For years, I searched for the right person, the right method, the right answer, and the right way to understand my sadness. I kept looking outside myself, convinced that healing would arrive from somewhere beyond me. But I have come to realize that I was that person all along. Everything I was searching for already existed within me. Because my sadness was never asking to be understood by somebody else. It was asking to be felt by me.

And perhaps that is the most freeing realization of all.

Responses

  1. Col Avatar

    With these words, you have encapsulated what many have spent years, decades, even their whole lives, struggle to find and achieve. I can relate so deeply with each phrase that you wrote, the force, the struggle, the resistance, the witnessing of each feeling as they pass.

    For most of my life, I resisted the sadness within me. Fiercely. I sought refuge in alcohol, and bad habits that could be considered addictions. And with every action, there is an equal and opposite reaction. Whenever I was awake, sober and alone with my feelings, they would hit me back just as hard as I had resisted, sometimes even more. They manifested as unbridled rage, and searing resentment, directed both at myself and those around me. Directing them inwards lead to self-hatred, directing them outwards lead to lashing out at those around me. I struggled hard to push those feelings away, and the harder I push, the harder they pushed back. The more I wrestled with them, the longer they stayed.

    I was fortunate to attend a Vipassana meditation course where I acquired the tool of “observation”. If you observe a feeling long enough, it will pass. An itchy nose doesn’t need scratching, observe the itch and it will pass. The ache on my bum, on my ache, the drop of sweat on my forehead, the hunger in my belly, not every feeling needs a reaction. Observe, and it will pass. It sowed a seed in me that would take me over a decade later to understand and even then I was only scratching the surface.In real life application, I mistook “observe” for “ignore”. I did not observe my feelings, I ignored them. And for years, I thought that was the same thing. I thought I was fine, until I was not. But that’s a different part of the journey.

    Through your words, I could retrace the steps of my journey, the push back, the struggle, the exhaustion from the endless fights with my emotions, and the letting go.

    I am still on my journey but your words expressed what I never could.

    Thank you so much for sharing.

    Liked by 2 people

    1. Anh Nguyen Avatar

      Thank you so much for taking the time to write this.

      What struck me most was your distinction between observing and ignoring. I think that’s a lesson many of us spend years learning. From the outside, both can look like silence, but internally they are completely different experiences. One is presence; the other is avoidance.

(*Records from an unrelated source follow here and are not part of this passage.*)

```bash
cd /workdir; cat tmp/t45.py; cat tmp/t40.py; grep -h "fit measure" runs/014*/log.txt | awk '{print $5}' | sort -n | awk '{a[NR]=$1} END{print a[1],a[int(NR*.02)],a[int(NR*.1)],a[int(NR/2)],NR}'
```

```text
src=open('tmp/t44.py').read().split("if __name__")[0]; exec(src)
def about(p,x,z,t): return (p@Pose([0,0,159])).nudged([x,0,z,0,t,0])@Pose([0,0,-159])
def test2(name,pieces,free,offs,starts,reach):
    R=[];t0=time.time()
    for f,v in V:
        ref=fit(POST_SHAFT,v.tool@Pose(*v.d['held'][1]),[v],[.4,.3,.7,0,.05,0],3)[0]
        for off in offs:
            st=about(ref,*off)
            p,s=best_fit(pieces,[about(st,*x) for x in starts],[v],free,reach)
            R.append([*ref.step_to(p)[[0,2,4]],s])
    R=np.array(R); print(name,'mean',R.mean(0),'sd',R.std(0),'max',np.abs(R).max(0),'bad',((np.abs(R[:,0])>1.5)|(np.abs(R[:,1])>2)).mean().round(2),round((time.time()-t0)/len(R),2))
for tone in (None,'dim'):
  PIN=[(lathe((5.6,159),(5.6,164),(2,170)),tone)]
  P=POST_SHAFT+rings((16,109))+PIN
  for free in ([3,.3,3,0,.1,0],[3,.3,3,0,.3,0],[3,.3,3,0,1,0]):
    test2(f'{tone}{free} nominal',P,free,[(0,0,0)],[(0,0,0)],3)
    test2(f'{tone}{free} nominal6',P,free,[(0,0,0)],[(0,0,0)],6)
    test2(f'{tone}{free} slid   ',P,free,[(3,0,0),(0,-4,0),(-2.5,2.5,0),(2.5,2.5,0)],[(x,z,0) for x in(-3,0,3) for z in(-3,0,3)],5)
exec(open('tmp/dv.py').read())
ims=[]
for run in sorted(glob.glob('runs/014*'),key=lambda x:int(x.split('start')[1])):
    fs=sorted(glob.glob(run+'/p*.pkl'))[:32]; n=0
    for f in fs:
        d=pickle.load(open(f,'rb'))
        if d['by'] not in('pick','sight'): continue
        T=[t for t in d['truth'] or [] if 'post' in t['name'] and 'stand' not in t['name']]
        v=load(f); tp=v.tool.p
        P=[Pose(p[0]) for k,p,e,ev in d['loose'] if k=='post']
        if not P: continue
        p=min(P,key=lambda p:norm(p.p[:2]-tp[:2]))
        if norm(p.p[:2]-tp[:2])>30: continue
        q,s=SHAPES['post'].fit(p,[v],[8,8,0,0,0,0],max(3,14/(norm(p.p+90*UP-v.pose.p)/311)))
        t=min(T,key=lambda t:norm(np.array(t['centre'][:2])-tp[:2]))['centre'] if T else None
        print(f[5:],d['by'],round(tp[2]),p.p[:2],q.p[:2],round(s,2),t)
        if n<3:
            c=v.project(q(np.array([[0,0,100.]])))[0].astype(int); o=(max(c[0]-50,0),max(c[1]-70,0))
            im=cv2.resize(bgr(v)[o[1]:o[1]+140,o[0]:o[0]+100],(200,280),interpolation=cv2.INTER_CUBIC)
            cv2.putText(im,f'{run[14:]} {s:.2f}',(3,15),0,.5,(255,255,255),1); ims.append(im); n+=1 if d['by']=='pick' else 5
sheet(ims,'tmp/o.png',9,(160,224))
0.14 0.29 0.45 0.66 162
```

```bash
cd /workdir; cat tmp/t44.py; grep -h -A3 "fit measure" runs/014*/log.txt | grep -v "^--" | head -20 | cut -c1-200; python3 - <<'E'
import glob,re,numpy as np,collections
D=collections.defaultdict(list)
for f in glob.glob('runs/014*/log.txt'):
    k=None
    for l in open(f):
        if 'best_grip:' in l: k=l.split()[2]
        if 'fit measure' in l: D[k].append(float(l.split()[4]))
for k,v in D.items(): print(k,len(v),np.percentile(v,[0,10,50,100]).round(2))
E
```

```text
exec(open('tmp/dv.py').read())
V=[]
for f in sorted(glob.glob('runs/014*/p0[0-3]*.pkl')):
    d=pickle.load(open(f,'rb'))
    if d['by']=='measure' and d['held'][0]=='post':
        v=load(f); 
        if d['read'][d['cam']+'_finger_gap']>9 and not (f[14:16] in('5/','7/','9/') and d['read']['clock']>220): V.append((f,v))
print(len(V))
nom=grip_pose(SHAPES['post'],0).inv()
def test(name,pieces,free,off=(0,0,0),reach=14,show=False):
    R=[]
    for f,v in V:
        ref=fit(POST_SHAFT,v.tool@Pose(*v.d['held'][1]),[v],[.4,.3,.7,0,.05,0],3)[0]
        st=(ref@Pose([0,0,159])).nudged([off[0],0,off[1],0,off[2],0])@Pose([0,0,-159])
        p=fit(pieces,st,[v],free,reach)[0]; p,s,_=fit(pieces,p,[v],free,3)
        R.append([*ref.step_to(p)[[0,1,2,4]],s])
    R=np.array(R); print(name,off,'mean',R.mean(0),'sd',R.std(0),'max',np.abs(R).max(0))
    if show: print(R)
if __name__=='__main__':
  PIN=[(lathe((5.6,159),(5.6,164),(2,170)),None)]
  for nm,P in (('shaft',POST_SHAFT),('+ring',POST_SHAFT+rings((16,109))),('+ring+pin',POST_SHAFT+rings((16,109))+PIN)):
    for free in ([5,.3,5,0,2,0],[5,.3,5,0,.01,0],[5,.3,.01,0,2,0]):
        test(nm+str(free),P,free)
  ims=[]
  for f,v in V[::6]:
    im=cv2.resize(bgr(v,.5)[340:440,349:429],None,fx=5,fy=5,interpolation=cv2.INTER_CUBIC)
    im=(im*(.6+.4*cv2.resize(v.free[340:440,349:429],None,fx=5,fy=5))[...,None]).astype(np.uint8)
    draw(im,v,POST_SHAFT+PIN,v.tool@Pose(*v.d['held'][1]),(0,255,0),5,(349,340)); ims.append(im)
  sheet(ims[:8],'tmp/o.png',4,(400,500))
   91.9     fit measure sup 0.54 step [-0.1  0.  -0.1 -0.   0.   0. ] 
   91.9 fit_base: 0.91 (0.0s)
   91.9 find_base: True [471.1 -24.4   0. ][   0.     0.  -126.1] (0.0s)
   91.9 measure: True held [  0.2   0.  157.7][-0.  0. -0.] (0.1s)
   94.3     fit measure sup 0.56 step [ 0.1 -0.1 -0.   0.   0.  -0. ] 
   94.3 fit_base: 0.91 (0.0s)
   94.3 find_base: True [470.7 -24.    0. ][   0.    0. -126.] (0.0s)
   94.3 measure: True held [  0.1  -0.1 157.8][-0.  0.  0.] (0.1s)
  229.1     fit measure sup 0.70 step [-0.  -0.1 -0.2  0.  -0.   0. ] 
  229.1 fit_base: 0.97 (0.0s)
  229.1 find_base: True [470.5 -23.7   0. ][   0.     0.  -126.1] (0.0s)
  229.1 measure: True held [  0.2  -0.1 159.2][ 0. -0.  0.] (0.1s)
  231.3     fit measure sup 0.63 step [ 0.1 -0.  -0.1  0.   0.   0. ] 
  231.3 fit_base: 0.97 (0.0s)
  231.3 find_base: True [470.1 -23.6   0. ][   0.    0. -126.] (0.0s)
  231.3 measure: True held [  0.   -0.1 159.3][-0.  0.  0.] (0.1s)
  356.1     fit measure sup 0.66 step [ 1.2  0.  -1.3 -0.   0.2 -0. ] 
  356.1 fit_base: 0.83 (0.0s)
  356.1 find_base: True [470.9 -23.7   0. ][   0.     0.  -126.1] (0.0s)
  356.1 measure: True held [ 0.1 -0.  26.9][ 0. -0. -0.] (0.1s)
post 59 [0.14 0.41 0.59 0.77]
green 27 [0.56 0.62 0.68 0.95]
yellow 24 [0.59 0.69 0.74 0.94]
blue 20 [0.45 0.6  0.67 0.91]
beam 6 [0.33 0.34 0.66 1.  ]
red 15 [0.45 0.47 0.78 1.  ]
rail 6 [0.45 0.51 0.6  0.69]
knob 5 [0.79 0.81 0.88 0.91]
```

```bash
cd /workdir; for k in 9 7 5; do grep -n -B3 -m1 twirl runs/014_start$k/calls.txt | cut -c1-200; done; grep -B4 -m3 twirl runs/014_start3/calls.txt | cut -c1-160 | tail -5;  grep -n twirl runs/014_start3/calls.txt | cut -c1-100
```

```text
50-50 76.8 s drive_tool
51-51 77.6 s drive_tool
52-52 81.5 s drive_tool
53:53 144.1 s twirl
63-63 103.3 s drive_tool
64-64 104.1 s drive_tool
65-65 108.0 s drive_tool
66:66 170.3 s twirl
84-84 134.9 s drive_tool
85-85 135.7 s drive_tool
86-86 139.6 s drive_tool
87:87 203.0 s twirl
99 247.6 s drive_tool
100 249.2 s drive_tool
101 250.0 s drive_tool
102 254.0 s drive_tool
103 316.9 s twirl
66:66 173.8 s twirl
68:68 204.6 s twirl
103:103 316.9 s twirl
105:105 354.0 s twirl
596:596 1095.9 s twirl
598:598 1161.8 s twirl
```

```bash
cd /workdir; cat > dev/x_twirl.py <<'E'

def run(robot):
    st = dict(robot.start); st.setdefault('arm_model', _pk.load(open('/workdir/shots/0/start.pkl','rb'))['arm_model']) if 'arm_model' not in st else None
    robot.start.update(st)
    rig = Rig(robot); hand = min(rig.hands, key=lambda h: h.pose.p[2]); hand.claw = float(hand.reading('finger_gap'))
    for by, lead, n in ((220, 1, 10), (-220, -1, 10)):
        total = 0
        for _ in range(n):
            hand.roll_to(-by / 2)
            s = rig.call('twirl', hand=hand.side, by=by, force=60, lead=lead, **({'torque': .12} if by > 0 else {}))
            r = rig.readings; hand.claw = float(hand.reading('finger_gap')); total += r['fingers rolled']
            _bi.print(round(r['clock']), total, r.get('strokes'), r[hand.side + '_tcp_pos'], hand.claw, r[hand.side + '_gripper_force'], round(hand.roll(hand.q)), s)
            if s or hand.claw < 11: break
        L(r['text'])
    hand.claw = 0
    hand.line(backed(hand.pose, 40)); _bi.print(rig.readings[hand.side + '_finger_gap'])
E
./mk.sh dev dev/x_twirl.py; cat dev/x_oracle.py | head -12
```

      Your description of resisting sadness and having it push back harder resonates deeply with me. It seems that so much of our suffering comes not only from the emotion itself, but from the exhausting battle we wage against it. The more we wrestle with certain feelings, the more tightly we become entangled with them.

      I also really appreciated you sharing your experience with Vipassana. The idea that not every sensation needs a reaction is simple, yet incredibly profound. It’s something I continue to learn over and over again myself.

      And thank you for trusting me with part of your story. Knowing that the essay allowed you to retrace your own journey means more to me than I can express. The fact that you’re still on that journey doesn’t diminish anything you’ve learned along the way. If anything, I think we’re all still learning.

      Wishing you peace, curiosity, and gentleness with yourself as the journey continues.

      Thank you again for reading and for sharing your experience here.